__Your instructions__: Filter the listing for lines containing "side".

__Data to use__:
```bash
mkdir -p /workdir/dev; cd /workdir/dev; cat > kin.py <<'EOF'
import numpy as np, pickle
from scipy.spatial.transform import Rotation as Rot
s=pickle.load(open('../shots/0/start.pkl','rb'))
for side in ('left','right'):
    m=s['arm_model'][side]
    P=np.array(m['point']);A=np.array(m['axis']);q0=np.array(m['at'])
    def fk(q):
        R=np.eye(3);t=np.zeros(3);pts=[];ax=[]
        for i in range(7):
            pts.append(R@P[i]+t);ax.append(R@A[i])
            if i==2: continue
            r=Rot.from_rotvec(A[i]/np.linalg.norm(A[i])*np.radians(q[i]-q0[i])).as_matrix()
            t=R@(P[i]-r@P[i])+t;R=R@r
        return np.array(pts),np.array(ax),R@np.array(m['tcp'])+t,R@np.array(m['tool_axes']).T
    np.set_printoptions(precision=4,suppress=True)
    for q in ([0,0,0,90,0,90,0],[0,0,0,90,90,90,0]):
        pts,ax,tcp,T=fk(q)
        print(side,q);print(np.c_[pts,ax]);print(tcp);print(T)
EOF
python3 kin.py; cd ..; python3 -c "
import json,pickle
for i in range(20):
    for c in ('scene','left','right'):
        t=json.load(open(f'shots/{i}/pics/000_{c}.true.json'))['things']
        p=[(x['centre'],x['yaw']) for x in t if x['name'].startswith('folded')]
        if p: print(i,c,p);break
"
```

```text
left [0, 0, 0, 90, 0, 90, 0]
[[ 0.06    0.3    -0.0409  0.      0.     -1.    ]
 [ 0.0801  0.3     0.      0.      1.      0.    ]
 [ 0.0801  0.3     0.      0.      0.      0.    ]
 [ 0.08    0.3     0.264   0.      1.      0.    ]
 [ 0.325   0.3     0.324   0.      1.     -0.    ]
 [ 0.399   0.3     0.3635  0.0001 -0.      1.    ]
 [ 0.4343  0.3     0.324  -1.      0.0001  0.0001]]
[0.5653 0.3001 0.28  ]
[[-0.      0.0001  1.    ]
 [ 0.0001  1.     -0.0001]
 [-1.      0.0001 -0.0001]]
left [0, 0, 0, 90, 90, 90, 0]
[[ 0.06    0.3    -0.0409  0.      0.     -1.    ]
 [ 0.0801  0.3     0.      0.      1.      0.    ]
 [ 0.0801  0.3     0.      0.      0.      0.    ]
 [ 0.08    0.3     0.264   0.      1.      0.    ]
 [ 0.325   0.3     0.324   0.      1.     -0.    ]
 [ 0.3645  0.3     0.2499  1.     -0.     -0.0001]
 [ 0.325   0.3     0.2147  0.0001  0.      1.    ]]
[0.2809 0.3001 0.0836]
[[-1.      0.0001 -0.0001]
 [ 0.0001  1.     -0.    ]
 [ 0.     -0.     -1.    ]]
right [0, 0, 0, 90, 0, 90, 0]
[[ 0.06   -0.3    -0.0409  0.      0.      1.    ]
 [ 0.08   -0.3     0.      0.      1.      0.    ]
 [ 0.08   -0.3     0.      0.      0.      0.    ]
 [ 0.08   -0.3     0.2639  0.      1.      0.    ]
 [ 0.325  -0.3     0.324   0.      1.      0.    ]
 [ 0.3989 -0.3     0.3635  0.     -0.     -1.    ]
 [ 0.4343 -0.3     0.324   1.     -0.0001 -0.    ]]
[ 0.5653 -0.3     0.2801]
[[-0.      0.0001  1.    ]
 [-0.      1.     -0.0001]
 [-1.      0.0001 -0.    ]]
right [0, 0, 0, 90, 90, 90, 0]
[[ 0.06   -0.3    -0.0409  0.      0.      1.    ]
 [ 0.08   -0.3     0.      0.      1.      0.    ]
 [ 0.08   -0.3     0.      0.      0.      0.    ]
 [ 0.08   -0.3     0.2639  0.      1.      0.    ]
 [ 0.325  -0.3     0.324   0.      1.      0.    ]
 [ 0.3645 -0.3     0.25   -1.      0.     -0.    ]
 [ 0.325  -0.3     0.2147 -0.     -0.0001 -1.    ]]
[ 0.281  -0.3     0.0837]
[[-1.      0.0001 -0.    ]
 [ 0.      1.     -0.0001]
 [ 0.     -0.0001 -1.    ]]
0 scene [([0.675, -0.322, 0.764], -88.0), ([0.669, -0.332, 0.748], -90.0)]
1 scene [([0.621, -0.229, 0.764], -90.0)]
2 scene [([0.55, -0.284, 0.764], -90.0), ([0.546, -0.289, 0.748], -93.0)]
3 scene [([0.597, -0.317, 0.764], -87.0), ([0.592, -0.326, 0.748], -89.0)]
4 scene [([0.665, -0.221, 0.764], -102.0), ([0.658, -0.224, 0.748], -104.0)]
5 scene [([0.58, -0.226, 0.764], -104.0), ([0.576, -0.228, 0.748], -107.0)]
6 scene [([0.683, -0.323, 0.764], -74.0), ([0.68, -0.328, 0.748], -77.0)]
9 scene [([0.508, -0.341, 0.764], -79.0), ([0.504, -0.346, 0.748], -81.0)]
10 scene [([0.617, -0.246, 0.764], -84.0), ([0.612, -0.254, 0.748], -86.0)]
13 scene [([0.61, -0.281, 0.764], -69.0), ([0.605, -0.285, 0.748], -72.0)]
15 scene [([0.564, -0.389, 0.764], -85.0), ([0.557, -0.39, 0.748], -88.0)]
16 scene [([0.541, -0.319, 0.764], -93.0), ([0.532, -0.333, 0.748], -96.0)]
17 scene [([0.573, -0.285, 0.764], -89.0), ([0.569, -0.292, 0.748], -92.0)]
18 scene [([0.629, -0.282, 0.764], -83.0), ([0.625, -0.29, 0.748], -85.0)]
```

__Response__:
for side in ('left','right'):
    m=s['arm_model'][side]
        print(side,q);print(np.c_[pts,ax]);print(tcp);print(T)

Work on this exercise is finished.